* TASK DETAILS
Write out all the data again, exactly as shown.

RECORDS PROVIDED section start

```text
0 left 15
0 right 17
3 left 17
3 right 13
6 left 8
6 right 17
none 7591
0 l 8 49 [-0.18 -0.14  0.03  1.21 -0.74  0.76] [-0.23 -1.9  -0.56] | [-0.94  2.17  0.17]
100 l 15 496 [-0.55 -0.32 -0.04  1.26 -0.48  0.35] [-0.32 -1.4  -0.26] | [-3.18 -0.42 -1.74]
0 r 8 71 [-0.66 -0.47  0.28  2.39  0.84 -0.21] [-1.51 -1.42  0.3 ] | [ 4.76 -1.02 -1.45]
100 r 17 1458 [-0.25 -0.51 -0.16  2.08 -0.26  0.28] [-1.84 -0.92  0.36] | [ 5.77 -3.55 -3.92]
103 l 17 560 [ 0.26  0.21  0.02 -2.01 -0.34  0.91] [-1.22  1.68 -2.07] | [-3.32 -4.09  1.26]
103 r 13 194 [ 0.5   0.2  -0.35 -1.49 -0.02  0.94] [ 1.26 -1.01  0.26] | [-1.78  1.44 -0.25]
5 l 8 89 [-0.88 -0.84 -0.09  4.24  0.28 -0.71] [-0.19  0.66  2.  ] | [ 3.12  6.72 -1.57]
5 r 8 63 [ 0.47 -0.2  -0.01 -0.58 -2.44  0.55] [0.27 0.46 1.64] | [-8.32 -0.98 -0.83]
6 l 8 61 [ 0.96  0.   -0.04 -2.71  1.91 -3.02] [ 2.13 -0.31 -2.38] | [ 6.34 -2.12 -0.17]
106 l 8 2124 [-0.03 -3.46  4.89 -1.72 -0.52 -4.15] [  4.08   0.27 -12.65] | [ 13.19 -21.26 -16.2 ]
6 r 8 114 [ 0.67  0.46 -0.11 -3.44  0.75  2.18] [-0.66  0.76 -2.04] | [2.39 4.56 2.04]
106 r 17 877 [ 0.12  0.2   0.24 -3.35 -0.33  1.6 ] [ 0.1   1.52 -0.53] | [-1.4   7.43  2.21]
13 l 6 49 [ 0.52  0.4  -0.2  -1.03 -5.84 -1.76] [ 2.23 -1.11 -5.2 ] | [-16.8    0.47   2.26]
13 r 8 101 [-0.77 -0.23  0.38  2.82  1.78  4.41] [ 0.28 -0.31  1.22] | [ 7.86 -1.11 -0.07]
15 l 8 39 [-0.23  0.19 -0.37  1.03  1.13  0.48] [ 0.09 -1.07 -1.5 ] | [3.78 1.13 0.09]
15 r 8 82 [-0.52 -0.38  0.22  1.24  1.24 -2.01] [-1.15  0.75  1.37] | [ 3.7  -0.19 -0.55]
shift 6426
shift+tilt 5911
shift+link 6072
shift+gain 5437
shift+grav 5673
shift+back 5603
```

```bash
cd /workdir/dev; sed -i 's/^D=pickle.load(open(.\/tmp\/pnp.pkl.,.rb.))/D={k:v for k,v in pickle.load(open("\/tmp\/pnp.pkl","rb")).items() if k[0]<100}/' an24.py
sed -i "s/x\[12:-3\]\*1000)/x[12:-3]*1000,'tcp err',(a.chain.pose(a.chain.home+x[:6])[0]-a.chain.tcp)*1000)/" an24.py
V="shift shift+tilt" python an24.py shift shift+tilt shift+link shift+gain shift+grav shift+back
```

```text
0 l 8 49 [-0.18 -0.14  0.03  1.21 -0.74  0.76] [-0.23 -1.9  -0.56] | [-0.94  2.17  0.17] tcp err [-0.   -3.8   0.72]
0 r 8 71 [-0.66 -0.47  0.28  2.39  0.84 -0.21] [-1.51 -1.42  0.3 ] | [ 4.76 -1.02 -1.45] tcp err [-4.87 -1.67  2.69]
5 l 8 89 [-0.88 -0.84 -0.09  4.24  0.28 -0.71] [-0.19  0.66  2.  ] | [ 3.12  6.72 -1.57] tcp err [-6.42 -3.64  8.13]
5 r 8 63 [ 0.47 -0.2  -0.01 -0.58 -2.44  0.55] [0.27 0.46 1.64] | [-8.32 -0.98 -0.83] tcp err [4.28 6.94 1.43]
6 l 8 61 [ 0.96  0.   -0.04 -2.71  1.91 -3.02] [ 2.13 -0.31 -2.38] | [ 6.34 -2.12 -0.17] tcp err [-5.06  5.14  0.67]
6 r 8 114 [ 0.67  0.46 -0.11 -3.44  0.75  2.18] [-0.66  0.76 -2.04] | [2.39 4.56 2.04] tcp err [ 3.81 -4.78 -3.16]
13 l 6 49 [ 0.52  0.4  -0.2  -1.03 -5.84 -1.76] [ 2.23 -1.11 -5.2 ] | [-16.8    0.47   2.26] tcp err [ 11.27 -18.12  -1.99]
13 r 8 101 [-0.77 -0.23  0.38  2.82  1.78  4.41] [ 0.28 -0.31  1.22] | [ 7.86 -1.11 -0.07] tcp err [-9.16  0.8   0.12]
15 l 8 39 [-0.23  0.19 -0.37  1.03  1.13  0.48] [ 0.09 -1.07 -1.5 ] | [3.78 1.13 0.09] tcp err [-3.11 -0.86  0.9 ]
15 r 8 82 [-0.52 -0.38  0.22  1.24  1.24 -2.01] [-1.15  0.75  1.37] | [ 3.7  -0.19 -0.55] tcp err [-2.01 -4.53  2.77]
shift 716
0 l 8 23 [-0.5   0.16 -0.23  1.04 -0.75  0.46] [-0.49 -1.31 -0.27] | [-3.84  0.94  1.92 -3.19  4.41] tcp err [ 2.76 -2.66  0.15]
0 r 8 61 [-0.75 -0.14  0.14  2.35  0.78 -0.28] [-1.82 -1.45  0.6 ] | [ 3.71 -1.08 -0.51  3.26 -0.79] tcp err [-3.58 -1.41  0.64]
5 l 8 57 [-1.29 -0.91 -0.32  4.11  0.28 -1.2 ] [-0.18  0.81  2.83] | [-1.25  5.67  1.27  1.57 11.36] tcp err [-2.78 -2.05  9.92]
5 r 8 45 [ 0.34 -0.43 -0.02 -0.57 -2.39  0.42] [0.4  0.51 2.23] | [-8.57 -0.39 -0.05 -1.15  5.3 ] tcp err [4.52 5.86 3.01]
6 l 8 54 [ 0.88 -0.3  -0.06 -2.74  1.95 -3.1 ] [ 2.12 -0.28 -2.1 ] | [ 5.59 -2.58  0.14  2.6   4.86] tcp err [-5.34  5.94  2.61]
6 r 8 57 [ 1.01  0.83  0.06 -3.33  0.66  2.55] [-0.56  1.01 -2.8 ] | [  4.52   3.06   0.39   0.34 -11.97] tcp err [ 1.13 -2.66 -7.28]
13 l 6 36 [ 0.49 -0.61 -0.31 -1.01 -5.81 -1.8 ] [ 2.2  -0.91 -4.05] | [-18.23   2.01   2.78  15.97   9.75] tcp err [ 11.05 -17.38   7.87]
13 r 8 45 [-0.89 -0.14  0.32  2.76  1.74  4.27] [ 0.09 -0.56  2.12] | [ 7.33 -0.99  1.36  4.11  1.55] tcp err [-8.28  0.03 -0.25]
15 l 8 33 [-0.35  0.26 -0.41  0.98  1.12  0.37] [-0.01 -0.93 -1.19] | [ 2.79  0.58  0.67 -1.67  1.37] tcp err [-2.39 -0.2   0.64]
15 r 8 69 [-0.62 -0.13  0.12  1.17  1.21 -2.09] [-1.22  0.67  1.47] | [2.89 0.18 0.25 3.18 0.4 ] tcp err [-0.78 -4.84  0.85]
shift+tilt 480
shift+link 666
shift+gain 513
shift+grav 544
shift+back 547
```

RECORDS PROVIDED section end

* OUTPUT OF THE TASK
```text
0 left 15
0 right 17
3 left 17
3 right 13
6 left 8
6 right 17
none 7591
0 l 8 49 [-0.18 -0.14  0.03  1.21 -0.74  0.76] [-0.23 -1.9  -0.56] | [-0.94  2.17  0.17]
100 l 15 496 [-0.55 -0.32 -0.04  1.26 -0.48  0.35] [-0.32 -1.4  -0.26] | [-3.18 -0.42 -1.74]
0 r 8 71 [-0.66 -0.47  0.28  2.39  0.84 -0.21] [-1.51 -1.42  0.3 ] | [ 4.76 -1.02 -1.45]
100 r 17 1458 [-0.25 -0.51 -0.16  2.08 -0.26  0.28] [-1.84 -0.92  0.36] | [ 5.77 -3.55 -3.92]
103 l 17 560 [ 0.26  0.21  0.02 -2.01 -0.34  0.91] [-1.22  1.68 -2.07] | [-3.32 -4.09  1.26]
103 r 13 194 [ 0.5   0.2  -0.35 -1.49 -0.02  0.94] [ 1.26 -1.01  0.26] | [-1.78  1.44 -0.25]
5 l 8 89 [-0.88 -0.84 -0.09  4.24  0.28 -0.71] [-0.19  0.66  2.  ] | [ 3.12  6.72 -1.57]
5 r 8 63 [ 0.47 -0.2  -0.01 -0.58 -2.44  0.55] [0.27 0.46 1.64] | [-8.32 -0.98 -0.83]
6 l 8 61 [ 0.96  0.   -0.04 -2.71  1.91 -3.02] [ 2.13 -0.31 -2.38] | [ 6.34 -2.12 -0.17]
106 l 8 2124 [-0.03 -3.46  4.89 -1.72 -0.52 -4.15] [  4.08   0.27 -12.65] | [ 13.19 -21.26 -16.2 ]
6 r 8 114 [ 0.67  0.46 -0.11 -3.44  0.75  2.18] [-0.66  0.76 -2.04] | [2.39 4.56 2.04]
106 r 17 877 [ 0.12  0.2   0.24 -3.35 -0.33  1.6 ] [ 0.1   1.52 -0.53] | [-1.4   7.43  2.21]
13 l 6 49 [ 0.52  0.4  -0.2  -1.03 -5.84 -1.76] [ 2.23 -1.11 -5.2 ] | [-16.8    0.47   2.26]
13 r 8 101 [-0.77 -0.23  0.38  2.82  1.78  4.41] [ 0.28 -0.31  1.22] | [ 7.86 -1.11 -0.07]
15 l 8 39 [-0.23  0.19 -0.37  1.03  1.13  0.48] [ 0.09 -1.07 -1.5 ] | [3.78 1.13 0.09]
15 r 8 82 [-0.52 -0.38  0.22  1.24  1.24 -2.01] [-1.15  0.75  1.37] | [ 3.7  -0.19 -0.55]
shift 6426
shift+tilt 5911
shift+link 6072
shift+gain 5437
shift+grav 5673
shift+back 5603
```

```bash
cd /workdir/dev; sed -i 's/^D=pickle.load(open(.\/tmp\/pnp.pkl.,.rb.))/D={k:v for k,v in pickle.load(open("\/tmp\/pnp.pkl","rb")).items() if k[0]<100}/' an24.py
sed -i "s/x\[12:-3\]\*1000)/x[12:-3]*1000,'tcp err',(a.chain.pose(a.chain.home+x[:6])[0]-a.chain.tcp)*1000)/" an24.py
V="shift shift+tilt" python an24.py shift shift+tilt shift+link shift+gain shift+grav shift+back
```

```text
0 l 8 49 [-0.18 -0.14  0.03  1.21 -0.74  0.76] [-0.23 -1.9  -0.56] | [-0.94  2.17  0.17] tcp err [-0.   -3.8   0.72]
0 r 8 71 [-0.66 -0.47  0.28  2.39  0.84 -0.21] [-1.51 -1.42  0.3 ] | [ 4.76 -1.02 -1.45] tcp err [-4.87 -1.67  2.69]
5 l 8 89 [-0.88 -0.84 -0.09  4.24  0.28 -0.71] [-0.19  0.66  2.  ] | [ 3.12  6.72 -1.57] tcp err [-6.42 -3.64  8.13]
5 r 8 63 [ 0.47 -0.2  -0.01 -0.58 -2.44  0.55] [0.27 0.46 1.64] | [-8.32 -0.98 -0.83] tcp err [4.28 6.94 1.43]
6 l 8 61 [ 0.96  0.   -0.04 -2.71  1.91 -3.02] [ 2.13 -0.31 -2.38] | [ 6.34 -2.12 -0.17] tcp err [-5.06  5.14  0.67]
6 r 8 114 [ 0.67  0.46 -0.11 -3.44  0.75  2.18] [-0.66  0.76 -2.04] | [2.39 4.56 2.04] tcp err [ 3.81 -4.78 -3.16]
13 l 6 49 [ 0.52  0.4  -0.2  -1.03 -5.84 -1.76] [ 2.23 -1.11 -5.2 ] | [-16.8    0.47   2.26] tcp err [ 11.27 -18.12  -1.99]
13 r 8 101 [-0.77 -0.23  0.38  2.82  1.78  4.41] [ 0.28 -0.31  1.22] | [ 7.86 -1.11 -0.07] tcp err [-9.16  0.8   0.12]
15 l 8 39 [-0.23  0.19 -0.37  1.03  1.13  0.48] [ 0.09 -1.07 -1.5 ] | [3.78 1.13 0.09] tcp err [-3.11 -0.86  0.9 ]
15 r 8 82 [-0.52 -0.38  0.22  1.24  1.24 -2.01] [-1.15  0.75  1.37] | [ 3.7  -0.19 -0.55] tcp err [-2.01 -4.53  2.77]
shift 716
0 l 8 23 [-0.5   0.16 -0.23  1.04 -0.75  0.46] [-0.49 -1.31 -0.27] | [-3.84  0.94  1.92 -3.19  4.41] tcp err [ 2.76 -2.66  0.15]
0 r 8 61 [-0.75 -0.14  0.14  2.35  0.78 -0.28] [-1.82 -1.45  0.6 ] | [ 3.71 -1.08 -0.51  3.26 -0.79] tcp err [-3.58 -1.41  0.64]
5 l 8 57 [-1.29 -0.91 -0.32  4.11  0.28 -1.2 ] [-0.18  0.81  2.83] | [-1.25  5.67  1.27  1.57 11.36] tcp err [-2.78 -2.05  9.92]
5 r 8 45 [ 0.34 -0.43 -0.02 -0.57 -2.39  0.42] [0.4  0.51 2.23] | [-8.57 -0.39 -0.05 -1.15  5.3 ] tcp err [4.52 5.86 3.01]
6 l 8 54 [ 0.88 -0.3  -0.06 -2.74  1.95 -3.1 ] [ 2.12 -0.28 -2.1 ] | [ 5.59 -2.58  0.14  2.6   4.86] tcp err [-5.34  5.94  2.61]
6 r 8 57 [ 1.01  0.83  0.06 -3.33  0.66  2.55] [-0.56  1.01 -2.8 ] | [  4.52   3.06   0.39   0.34 -11.97] tcp err [ 1.13 -2.66 -7.28]
13 l 6 36 [ 0.49 -0.61 -0.31 -1.01 -5.81 -1.8 ] [ 2.2  -0.91 -4.05] | [-18.23   2.01   2.78  15.97   9.75] tcp err [ 11.05 -17.38   7.87]
13 r 8 45 [-0.89 -0.14  0.32  2.76  1.74  4.27] [ 0.09 -0.56  2.12] | [ 7.33 -0.99  1.36  4.11  1.55] tcp err [-8.28  0.03 -0.25]
15 l 8 33 [-0.35  0.26 -0.41  0.98  1.12  0.37] [-0.01 -0.93 -1.19] | [ 2.79  0.58  0.67 -1.67  1.37] tcp err [-2.39 -0.2   0.64]
15 r 8 69 [-0.62 -0.13  0.12  1.17  1.21 -2.09] [-1.22  0.67  1.47] | [2.89 0.18 0.25 3.18 0.4 ] tcp err [-0.78 -4.84  0.85]
shift+tilt 480
shift+link 666
shift+gain 513
shift+grav 544
shift+back 547
```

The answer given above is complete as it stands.